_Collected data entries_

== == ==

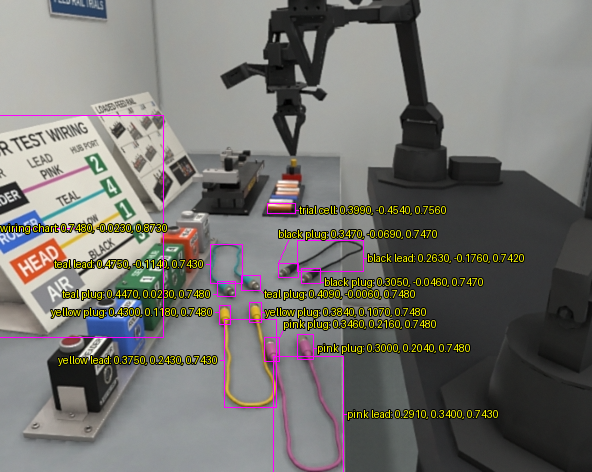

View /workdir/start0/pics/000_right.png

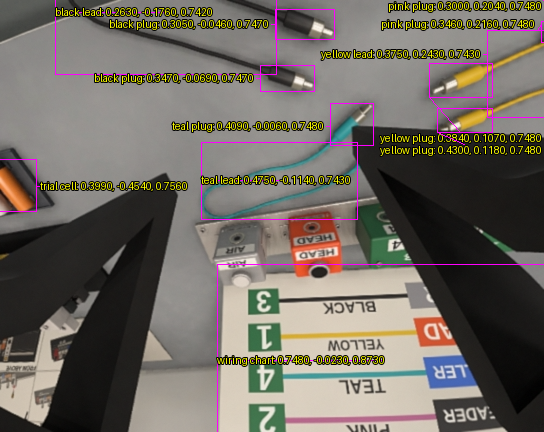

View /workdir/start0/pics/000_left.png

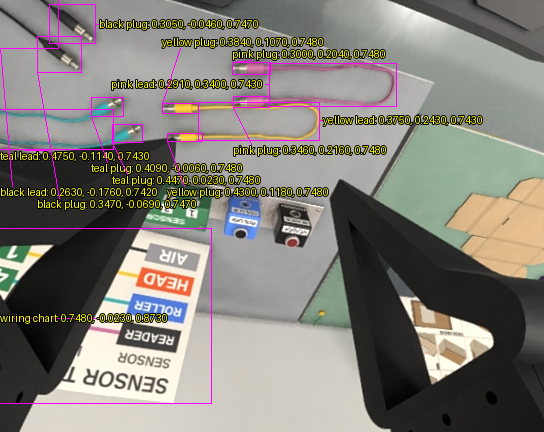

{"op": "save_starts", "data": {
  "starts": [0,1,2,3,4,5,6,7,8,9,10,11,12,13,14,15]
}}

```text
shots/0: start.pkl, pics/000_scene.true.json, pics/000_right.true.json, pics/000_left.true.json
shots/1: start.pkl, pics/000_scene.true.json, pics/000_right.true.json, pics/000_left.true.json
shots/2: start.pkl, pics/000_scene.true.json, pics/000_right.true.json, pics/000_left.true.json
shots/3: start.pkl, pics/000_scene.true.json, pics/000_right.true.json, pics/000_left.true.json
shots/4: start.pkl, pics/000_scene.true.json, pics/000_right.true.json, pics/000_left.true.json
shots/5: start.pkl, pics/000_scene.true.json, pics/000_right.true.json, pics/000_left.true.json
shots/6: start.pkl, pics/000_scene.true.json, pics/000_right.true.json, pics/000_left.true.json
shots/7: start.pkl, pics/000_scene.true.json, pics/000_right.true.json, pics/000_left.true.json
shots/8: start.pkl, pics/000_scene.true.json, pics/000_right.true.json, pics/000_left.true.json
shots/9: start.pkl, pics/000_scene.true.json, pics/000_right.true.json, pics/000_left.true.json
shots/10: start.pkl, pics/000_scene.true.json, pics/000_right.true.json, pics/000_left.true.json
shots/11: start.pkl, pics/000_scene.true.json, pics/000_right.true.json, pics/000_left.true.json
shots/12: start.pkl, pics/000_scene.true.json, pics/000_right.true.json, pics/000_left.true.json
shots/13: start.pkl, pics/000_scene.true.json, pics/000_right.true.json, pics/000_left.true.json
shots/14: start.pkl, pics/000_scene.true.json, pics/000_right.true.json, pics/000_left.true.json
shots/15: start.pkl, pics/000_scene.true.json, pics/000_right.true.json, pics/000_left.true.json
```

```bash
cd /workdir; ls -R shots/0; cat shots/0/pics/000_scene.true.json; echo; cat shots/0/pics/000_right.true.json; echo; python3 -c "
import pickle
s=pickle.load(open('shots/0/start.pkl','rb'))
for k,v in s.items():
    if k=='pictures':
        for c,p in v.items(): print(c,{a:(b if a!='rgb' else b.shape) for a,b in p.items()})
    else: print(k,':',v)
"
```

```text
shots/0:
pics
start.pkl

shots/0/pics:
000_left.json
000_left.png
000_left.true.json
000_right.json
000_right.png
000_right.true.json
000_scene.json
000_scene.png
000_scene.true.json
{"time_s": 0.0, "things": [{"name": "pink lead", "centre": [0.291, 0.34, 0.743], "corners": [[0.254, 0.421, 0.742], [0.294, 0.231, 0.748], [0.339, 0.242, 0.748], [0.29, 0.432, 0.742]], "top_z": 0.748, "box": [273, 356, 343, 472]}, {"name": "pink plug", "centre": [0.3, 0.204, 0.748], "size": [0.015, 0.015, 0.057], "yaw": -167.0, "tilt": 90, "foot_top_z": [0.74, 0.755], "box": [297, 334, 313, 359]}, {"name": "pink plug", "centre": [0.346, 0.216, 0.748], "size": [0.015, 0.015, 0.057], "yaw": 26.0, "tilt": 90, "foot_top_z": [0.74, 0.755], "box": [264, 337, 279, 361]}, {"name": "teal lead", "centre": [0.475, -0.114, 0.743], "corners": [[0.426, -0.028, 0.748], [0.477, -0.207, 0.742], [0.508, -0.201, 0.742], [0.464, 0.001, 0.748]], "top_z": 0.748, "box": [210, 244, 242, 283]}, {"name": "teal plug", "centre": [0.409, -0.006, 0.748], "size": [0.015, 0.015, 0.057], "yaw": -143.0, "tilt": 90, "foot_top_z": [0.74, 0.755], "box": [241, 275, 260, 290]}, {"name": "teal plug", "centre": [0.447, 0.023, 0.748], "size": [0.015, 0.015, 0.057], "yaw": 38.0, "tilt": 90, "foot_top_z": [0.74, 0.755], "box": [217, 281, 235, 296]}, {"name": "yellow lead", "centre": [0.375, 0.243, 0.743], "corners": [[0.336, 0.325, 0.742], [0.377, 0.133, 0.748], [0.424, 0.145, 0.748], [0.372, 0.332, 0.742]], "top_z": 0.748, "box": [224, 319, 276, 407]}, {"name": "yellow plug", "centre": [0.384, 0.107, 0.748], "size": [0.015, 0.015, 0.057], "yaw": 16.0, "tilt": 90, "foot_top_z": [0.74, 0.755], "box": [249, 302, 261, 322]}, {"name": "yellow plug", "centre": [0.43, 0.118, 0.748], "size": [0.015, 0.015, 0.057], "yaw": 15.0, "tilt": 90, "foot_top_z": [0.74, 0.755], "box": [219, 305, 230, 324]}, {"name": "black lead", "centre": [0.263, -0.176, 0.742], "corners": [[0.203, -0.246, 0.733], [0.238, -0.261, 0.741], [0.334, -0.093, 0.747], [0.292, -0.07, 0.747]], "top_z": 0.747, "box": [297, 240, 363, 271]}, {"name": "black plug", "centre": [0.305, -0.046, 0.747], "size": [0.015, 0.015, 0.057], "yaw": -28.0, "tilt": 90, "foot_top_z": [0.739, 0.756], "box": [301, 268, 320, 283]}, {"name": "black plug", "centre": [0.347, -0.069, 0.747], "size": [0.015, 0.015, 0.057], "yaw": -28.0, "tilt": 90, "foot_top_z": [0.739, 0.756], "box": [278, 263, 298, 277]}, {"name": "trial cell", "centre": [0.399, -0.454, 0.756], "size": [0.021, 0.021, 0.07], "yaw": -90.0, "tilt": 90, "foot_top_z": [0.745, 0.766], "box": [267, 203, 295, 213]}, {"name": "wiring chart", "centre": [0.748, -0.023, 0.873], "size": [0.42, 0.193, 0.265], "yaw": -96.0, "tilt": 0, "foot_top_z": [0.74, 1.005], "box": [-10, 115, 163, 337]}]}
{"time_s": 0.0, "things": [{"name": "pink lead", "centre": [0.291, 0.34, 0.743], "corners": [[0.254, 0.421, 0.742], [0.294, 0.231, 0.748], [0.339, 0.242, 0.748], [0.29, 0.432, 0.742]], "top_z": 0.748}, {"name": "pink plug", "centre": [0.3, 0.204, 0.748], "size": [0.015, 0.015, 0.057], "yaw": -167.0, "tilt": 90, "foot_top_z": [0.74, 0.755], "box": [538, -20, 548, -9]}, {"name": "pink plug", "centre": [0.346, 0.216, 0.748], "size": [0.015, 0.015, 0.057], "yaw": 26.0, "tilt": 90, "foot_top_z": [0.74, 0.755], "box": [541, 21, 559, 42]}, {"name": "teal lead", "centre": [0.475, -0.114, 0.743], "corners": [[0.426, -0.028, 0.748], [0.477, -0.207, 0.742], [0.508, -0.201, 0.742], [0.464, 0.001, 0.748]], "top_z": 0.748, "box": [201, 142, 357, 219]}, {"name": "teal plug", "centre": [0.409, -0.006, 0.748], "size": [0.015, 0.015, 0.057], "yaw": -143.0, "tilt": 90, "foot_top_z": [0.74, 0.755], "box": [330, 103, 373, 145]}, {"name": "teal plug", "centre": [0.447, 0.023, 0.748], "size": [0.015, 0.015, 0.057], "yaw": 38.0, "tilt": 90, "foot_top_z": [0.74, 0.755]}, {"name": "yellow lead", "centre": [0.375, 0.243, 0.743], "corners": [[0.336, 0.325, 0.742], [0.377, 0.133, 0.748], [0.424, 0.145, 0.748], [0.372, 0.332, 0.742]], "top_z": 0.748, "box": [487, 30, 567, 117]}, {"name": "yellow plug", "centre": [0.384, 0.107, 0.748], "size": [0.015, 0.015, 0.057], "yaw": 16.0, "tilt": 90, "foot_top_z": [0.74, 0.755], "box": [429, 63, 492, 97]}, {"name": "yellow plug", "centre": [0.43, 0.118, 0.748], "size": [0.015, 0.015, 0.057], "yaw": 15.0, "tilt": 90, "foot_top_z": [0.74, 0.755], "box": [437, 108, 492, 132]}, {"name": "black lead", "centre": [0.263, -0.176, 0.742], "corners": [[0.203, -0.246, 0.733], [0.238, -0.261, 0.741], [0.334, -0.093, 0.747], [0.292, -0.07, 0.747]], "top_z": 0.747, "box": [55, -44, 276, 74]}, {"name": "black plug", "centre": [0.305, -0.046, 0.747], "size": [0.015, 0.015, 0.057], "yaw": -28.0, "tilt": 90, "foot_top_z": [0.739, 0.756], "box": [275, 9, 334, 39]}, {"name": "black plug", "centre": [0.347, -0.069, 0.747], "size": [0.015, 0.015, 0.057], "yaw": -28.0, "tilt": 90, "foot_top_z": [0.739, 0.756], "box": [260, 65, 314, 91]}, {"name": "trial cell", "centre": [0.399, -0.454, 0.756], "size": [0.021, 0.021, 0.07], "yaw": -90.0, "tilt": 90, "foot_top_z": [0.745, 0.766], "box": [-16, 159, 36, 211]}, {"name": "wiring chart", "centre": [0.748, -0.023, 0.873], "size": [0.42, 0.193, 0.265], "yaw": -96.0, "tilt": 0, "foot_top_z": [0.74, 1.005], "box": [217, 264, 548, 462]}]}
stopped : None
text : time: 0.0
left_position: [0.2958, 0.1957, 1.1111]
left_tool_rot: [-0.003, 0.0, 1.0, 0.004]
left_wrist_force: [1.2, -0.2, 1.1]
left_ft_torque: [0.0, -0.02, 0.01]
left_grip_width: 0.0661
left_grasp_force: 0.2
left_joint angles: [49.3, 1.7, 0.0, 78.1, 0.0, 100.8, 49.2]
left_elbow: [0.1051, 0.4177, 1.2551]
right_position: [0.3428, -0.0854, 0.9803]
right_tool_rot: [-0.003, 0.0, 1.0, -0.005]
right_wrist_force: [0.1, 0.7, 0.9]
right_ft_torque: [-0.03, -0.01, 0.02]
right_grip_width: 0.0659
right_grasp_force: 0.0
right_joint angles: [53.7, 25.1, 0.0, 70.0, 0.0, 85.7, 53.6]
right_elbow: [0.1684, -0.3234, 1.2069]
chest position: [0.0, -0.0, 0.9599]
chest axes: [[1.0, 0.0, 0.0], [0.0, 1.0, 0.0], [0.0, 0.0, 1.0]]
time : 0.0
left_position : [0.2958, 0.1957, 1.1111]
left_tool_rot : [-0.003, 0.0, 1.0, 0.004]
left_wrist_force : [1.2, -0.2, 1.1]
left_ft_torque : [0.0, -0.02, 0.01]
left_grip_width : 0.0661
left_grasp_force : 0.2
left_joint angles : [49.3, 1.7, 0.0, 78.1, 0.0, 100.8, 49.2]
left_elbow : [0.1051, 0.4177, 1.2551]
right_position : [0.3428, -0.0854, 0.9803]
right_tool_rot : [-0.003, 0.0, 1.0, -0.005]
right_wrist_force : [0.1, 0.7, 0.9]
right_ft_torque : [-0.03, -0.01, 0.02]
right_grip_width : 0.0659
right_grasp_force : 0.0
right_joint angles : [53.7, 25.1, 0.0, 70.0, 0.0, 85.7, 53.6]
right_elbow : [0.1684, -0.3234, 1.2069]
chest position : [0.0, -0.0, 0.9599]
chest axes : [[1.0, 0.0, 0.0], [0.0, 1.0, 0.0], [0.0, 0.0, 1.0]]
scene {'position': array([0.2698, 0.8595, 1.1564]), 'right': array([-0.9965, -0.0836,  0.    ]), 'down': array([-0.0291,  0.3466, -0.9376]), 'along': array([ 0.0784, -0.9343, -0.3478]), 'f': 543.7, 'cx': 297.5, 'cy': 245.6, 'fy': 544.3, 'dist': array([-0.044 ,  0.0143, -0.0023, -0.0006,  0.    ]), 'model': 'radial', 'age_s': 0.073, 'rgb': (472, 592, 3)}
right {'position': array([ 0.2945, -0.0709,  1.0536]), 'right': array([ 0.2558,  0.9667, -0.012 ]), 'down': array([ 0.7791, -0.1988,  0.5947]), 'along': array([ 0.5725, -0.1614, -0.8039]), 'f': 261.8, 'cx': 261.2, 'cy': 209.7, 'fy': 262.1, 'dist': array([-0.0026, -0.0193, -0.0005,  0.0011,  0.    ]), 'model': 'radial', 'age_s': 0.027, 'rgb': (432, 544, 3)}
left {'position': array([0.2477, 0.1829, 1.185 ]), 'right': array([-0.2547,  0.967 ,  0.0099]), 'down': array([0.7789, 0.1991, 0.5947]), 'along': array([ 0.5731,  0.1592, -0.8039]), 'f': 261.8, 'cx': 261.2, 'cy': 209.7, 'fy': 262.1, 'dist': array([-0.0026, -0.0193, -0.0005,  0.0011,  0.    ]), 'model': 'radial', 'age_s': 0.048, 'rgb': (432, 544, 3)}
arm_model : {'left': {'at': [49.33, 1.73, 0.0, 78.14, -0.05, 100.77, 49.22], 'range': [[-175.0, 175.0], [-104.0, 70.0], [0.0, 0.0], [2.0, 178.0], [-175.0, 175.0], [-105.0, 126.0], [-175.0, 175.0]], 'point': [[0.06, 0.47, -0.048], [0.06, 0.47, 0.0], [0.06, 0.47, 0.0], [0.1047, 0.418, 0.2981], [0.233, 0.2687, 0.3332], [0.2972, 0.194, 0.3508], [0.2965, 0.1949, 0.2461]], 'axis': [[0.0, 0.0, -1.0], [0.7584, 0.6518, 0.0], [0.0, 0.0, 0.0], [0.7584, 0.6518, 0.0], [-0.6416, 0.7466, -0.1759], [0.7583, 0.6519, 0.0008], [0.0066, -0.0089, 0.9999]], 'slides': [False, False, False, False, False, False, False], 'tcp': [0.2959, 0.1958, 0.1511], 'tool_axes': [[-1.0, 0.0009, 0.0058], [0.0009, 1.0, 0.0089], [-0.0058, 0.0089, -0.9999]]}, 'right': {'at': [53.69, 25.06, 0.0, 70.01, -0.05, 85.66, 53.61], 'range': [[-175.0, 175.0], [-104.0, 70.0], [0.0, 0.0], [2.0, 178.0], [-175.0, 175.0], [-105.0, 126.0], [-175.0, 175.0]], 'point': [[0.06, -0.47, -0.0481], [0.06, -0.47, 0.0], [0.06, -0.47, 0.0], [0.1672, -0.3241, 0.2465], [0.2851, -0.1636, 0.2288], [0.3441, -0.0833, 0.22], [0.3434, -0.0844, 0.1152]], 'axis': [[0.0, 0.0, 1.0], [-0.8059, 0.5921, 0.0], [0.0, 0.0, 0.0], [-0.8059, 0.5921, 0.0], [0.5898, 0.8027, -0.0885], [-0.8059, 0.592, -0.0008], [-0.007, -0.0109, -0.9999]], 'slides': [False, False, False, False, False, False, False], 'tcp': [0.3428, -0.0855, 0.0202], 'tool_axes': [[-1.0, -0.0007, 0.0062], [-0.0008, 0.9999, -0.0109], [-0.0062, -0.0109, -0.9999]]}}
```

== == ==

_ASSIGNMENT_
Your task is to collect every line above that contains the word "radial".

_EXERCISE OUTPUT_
scene {'position': array([0.2698, 0.8595, 1.1564]), 'right': array([-0.9965, -0.0836,  0.    ]), 'down': array([-0.0291,  0.3466, -0.9376]), 'along': array([ 0.0784, -0.9343, -0.3478]), 'f': 543.7, 'cx': 297.5, 'cy': 245.6, 'fy': 544.3, 'dist': array([-0.044 ,  0.0143, -0.0023, -0.0006,  0.    ]), 'model': 'radial', 'age_s': 0.073, 'rgb': (472, 592, 3)}
right {'position': array([ 0.2945, -0.0709,  1.0536]), 'right': array([ 0.2558,  0.9667, -0.012 ]), 'down': array([ 0.7791, -0.1988,  0.5947]), 'along': array([ 0.5725, -0.1614, -0.8039]), 'f': 261.8, 'cx': 261.2, 'cy': 209.7, 'fy': 262.1, 'dist': array([-0.0026, -0.0193, -0.0005,  0.0011,  0.    ]), 'model': 'radial', 'age_s': 0.027, 'rgb': (432, 544, 3)}
left {'position': array([0.2477, 0.1829, 1.185 ]), 'right': array([-0.2547,  0.967 ,  0.0099]), 'down': array([0.7789, 0.1991, 0.5947]), 'along': array([ 0.5731,  0.1592, -0.8039]), 'f': 261.8, 'cx': 261.2, 'cy': 209.7, 'fy': 262.1, 'dist': array([-0.0026, -0.0193, -0.0005,  0.0011,  0.    ]), 'model': 'radial', 'age_s': 0.048, 'rgb': (432, 544, 3)}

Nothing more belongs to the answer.